BUTON TENGAH — Tim SAR Gabungan kembali melanjutkan operasi pencarian terhadap satu korban yang hilang akibat kecelakaan dua unit longboat yang terbalik dan tenggelam di sekitar Perairan Tolandona, Kabupaten Buton Tengah, Senin (10/11/2025).

Dari empat orang yang berada di atas kapal (person on board/POB), tiga orang berhasil selamat, sementara satu korban masih dalam pencarian.

Kepala Kantor Pencarian dan Pertolongan (Basarnas) Kendari, Amiruddin A.S, menjelaskan operasi pencarian pada hari kedua dimulai pukul 06.30 Wita, Senin (10/11/2025). Pencarian dilakukan dengan membagi dua tim di lokasi berbeda.

“Tim 1 menggunakan Rigid Inflatable Boat (RIB) untuk menyisir area sekitar Last Known Position (LKP) dengan luas pencarian 1,5 mil laut persegi, sedangkan Tim 2 menggunakan longboat menyisir area seluas 1 mil laut persegi,” jelas Amiruddin.

Adapun data korban sebagai berikut:
1. Ali Sofian (laki-laki) — selamat
2. Fadli Anihu (laki-laki) — selamat
3. Fikar (laki-laki) — selamat
4. Arif Kurniawan (laki-laki, 35 tahun) — dalam pencarian (DP)

Seluruh korban diketahui merupakan warga Kelurahan Kantalai, Kecamatan Lea-Lea, Kota Baubau.

Operasi pencarian melibatkan sejumlah unsur gabungan, yakni Staf Operasi KPP Kendari, Pos SAR Baubau, Pos AL Baubau, Polair Baubau, Polsek Sangia Wambulu, Polsek Lea-Lea, BPBD Baubau, serta masyarakat dan keluarga korban.

Sementara itu, peralatan yang dikerahkan meliputi RIB, longboat, peralatan selam, alat pendeteksi bawah air (AquaEye), drone thermal, perlengkapan medis dan evakuasi, peralatan komunikasi, serta perlengkapan keselamatan lainnya.

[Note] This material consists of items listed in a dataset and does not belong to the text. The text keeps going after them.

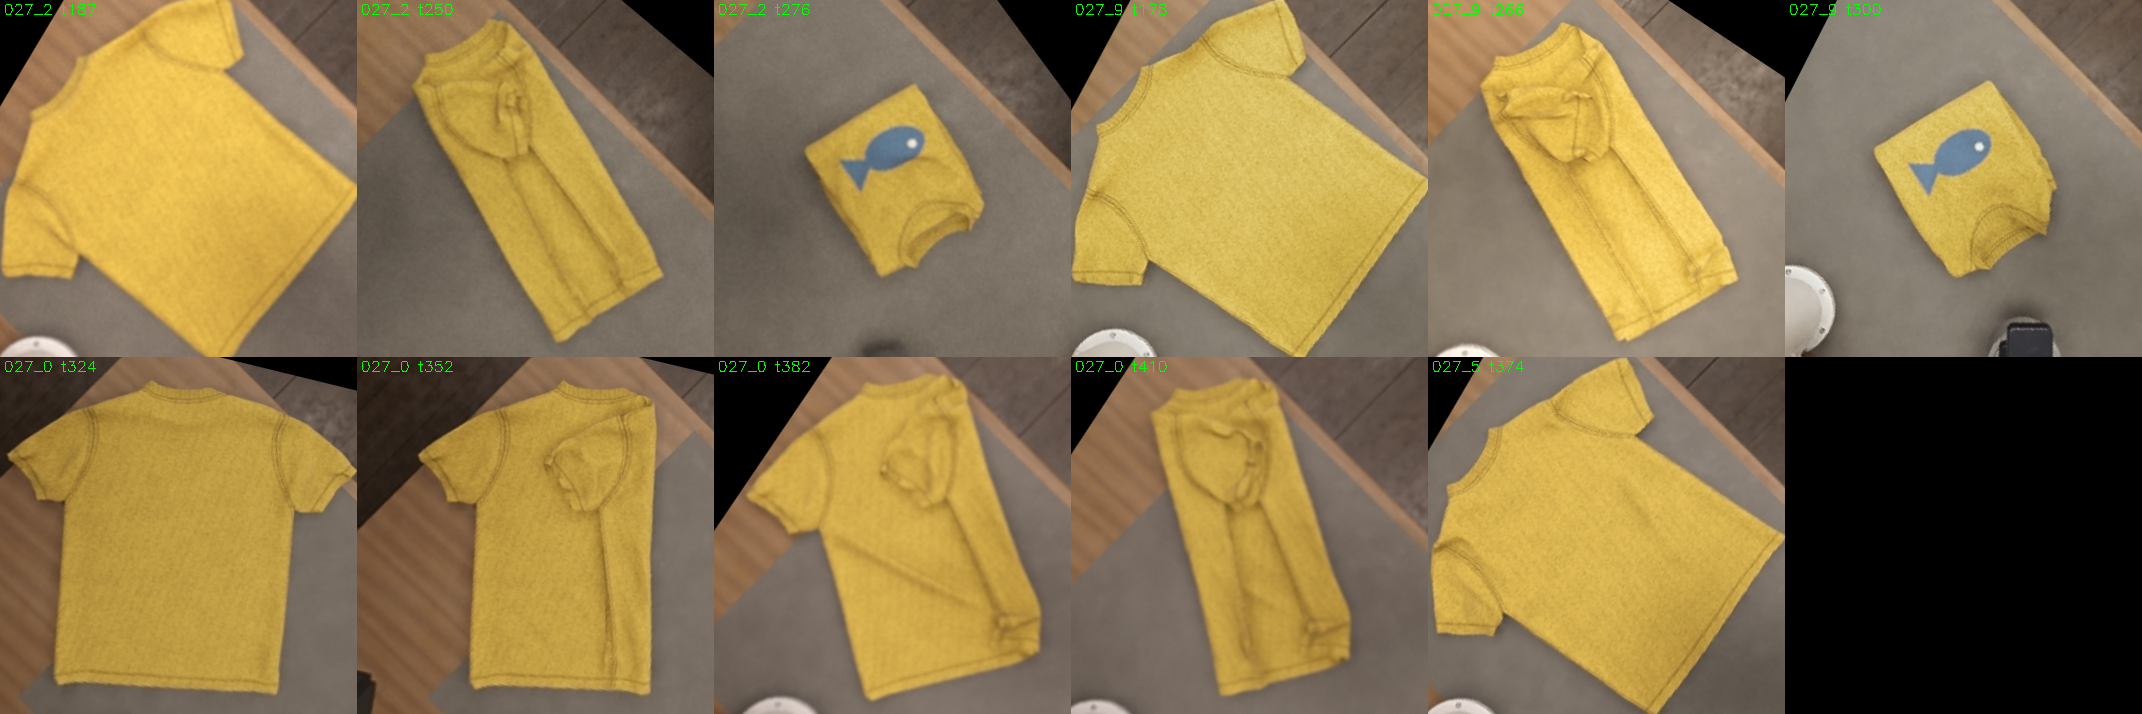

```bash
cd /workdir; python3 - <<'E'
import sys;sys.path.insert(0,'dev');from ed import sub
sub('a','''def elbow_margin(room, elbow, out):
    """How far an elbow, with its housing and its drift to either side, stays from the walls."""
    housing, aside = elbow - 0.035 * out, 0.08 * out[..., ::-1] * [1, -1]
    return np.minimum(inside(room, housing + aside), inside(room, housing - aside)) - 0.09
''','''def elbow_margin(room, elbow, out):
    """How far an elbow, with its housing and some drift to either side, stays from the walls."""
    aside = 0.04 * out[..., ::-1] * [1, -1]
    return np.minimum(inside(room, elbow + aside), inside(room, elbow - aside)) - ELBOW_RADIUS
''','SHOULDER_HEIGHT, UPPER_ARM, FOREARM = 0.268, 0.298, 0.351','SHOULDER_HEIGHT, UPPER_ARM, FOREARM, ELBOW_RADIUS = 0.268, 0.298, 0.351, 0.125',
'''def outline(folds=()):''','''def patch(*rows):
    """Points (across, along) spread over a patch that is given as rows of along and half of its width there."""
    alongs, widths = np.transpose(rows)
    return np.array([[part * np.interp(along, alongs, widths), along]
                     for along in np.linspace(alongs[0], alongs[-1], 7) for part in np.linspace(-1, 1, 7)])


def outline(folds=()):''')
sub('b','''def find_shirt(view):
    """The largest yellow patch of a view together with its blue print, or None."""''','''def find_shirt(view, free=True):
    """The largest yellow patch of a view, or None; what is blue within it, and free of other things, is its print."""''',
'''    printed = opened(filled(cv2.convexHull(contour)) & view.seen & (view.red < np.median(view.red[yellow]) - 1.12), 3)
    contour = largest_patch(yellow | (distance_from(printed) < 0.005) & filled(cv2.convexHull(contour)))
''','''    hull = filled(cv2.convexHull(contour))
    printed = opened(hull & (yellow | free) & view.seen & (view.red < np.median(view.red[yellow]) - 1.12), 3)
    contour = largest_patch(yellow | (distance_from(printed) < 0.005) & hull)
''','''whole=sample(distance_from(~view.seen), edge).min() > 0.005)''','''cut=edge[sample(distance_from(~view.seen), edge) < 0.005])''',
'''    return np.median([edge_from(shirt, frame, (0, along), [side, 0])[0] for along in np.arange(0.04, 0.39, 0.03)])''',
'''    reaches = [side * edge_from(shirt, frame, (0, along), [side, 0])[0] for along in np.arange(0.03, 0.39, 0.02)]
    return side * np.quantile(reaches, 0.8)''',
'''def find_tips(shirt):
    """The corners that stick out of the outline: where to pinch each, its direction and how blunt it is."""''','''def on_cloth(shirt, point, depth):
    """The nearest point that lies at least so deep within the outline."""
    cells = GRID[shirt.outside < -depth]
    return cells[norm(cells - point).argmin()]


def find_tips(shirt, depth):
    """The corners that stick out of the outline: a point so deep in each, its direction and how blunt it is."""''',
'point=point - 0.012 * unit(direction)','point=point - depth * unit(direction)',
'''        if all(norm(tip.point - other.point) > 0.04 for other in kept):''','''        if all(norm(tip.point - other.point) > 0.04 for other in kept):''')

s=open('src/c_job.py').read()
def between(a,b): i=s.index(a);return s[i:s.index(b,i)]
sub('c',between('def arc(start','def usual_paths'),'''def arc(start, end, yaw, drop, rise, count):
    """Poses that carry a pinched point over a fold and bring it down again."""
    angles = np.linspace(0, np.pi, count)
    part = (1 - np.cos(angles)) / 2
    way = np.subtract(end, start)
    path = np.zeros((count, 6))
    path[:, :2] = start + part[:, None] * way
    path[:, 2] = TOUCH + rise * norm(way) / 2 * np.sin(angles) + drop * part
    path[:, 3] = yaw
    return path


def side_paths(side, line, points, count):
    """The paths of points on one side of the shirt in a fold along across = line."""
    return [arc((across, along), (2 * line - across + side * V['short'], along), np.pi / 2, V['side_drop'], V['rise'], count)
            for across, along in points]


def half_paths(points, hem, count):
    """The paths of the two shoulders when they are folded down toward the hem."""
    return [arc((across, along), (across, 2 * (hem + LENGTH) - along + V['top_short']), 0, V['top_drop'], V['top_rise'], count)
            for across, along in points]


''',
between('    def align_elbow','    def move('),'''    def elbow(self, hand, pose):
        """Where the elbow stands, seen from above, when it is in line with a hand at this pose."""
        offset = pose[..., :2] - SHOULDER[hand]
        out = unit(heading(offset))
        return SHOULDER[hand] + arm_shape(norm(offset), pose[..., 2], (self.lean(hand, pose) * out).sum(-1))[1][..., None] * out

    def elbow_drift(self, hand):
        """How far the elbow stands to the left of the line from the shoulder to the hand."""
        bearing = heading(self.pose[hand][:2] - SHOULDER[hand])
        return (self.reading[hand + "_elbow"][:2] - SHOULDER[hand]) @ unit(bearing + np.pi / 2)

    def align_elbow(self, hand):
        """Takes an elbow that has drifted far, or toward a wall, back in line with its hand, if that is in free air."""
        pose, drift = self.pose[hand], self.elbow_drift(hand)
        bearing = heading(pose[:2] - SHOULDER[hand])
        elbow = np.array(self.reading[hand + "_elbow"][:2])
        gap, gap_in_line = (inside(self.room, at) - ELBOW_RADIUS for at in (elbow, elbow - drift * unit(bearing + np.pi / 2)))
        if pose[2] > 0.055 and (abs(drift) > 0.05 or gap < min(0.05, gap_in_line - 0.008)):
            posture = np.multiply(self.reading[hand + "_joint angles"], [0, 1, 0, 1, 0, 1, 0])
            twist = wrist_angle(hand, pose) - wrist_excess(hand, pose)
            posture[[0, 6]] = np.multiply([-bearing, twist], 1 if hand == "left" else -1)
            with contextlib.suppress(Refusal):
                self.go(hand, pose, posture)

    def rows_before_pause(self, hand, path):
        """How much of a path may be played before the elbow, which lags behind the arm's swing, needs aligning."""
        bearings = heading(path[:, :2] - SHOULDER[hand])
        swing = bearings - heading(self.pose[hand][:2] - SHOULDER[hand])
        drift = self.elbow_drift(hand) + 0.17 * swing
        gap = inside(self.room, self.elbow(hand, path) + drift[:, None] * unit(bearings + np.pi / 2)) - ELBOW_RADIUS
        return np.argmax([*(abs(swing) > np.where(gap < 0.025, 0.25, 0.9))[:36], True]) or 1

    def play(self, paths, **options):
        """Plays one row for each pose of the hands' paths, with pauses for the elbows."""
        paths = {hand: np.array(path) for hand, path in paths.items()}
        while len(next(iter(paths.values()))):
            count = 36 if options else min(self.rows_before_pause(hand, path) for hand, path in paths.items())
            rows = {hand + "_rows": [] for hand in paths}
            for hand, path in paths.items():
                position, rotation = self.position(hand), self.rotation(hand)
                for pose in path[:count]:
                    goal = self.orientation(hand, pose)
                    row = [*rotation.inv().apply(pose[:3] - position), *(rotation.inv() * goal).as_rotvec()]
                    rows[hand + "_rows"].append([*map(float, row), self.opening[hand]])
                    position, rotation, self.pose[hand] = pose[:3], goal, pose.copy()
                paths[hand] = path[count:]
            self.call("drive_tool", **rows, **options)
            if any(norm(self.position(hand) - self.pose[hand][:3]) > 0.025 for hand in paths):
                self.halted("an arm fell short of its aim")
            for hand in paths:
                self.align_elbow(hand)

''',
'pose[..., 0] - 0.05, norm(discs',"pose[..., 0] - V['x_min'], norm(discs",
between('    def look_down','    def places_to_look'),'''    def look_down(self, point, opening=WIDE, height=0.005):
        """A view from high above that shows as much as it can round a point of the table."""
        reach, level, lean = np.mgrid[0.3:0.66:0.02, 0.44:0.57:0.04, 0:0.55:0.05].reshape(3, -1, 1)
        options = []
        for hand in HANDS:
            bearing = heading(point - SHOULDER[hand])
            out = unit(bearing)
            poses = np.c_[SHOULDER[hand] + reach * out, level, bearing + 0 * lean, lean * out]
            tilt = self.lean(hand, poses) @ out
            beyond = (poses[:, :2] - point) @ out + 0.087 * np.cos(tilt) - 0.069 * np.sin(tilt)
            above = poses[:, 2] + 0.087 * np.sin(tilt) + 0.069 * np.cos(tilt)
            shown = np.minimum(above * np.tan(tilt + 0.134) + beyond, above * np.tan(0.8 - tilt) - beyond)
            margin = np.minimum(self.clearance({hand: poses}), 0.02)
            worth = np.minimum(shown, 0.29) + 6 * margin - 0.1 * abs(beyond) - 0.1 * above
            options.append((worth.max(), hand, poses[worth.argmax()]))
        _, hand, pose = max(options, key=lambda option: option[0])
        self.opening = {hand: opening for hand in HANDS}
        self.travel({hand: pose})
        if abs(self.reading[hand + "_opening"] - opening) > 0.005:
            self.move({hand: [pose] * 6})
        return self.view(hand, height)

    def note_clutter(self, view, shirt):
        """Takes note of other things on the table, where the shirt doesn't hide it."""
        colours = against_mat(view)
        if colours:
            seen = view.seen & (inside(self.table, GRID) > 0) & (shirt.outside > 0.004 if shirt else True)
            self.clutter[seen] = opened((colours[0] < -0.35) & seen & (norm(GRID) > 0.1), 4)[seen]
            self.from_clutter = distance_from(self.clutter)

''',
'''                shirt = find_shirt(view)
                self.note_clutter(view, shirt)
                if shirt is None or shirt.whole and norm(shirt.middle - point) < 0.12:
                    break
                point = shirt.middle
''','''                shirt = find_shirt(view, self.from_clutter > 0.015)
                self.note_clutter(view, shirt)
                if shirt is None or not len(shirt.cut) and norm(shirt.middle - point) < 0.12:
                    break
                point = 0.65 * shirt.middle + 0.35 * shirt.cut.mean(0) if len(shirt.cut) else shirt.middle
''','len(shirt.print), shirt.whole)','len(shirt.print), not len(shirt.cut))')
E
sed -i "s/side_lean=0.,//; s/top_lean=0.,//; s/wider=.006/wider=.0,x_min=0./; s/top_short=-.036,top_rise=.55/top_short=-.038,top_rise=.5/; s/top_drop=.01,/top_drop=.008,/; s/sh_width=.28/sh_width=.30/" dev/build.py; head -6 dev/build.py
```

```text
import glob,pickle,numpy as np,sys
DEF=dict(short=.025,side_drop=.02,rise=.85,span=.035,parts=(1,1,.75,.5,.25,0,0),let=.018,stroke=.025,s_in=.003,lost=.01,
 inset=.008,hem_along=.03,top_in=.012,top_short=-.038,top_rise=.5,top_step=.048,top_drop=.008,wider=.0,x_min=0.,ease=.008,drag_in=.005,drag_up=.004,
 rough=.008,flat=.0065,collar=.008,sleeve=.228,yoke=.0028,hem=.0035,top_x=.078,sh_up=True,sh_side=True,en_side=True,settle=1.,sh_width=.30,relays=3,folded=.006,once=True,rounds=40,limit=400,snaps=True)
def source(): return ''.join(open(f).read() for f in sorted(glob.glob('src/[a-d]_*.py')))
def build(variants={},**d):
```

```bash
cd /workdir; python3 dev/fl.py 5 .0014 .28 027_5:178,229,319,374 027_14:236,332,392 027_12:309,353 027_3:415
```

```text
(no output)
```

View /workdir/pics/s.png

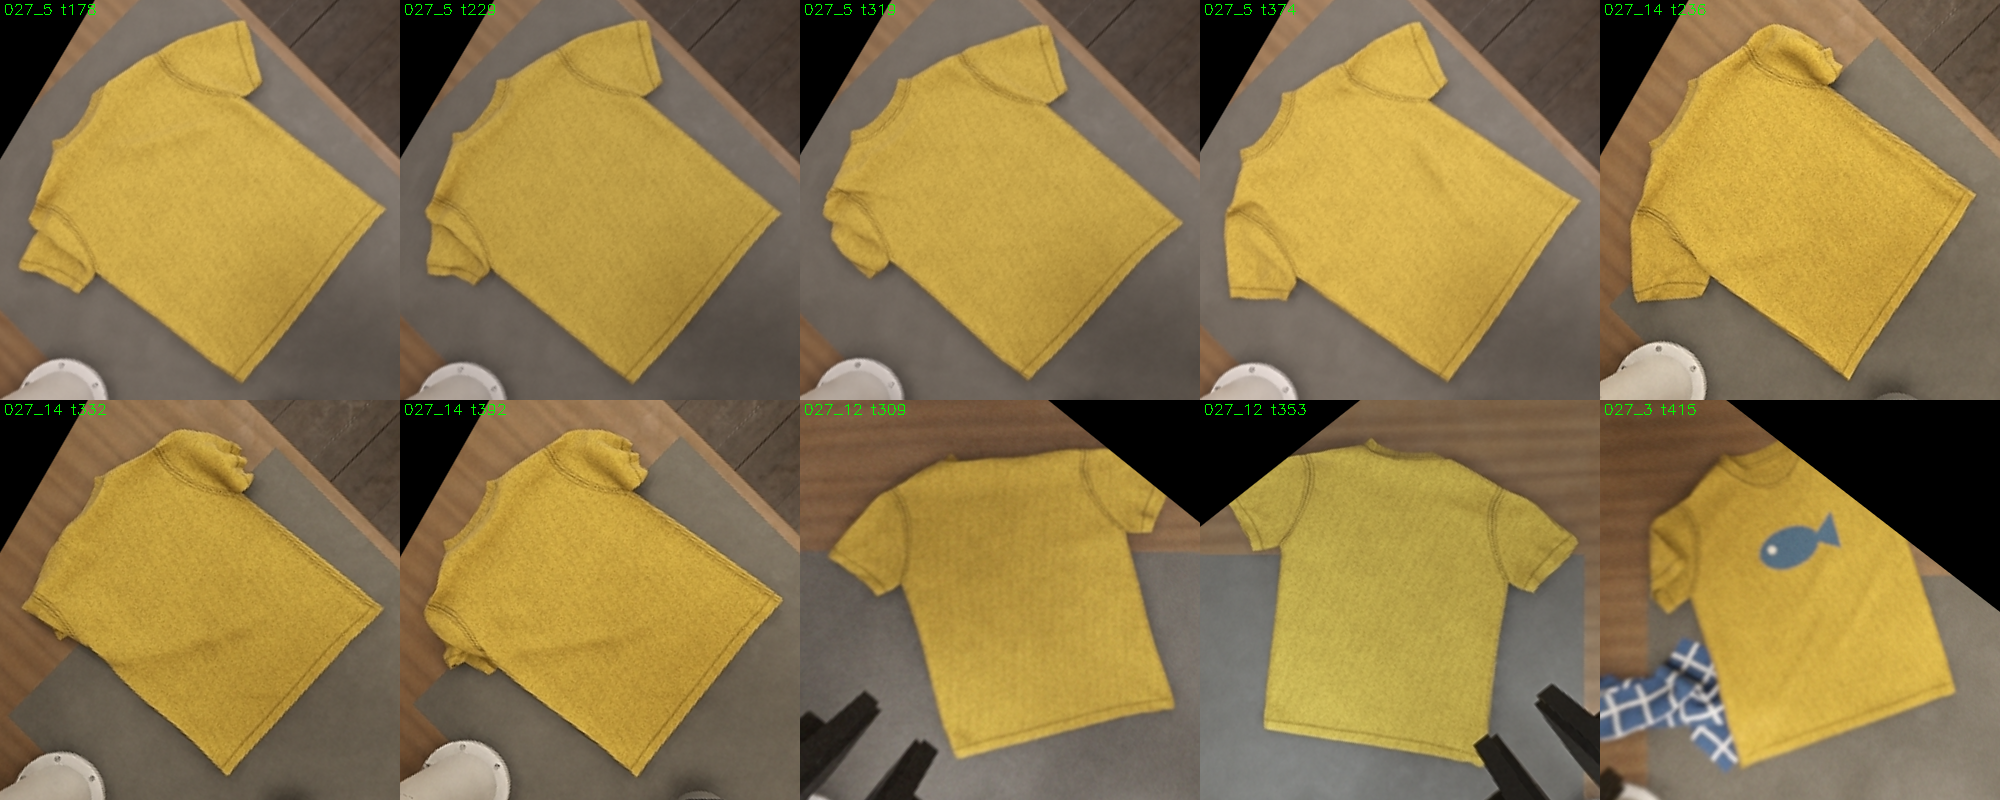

Kronologis kejadian bermula pada Minggu, 9 November 2025, sekitar pukul 10.38 Wita, saat dua longboat yang ditumpangi empat orang tenggelam dan terbawa arus di Perairan Tolandona.

Tiga korban berhasil menyelamatkan diri, sedangkan satu lainnya belum ditemukan hingga saat ini. Upaya pencarian oleh masyarakat sempat dilakukan, namun belum membuahkan hasil hingga laporan diterima oleh Pos SAR Baubau.

“Tim SAR Gabungan terus berupaya maksimal melakukan pencarian terhadap korban yang masih hilang, dengan dukungan berbagai pihak dan pemantauan kondisi cuaca di lapangan,” tutur Amiruddin.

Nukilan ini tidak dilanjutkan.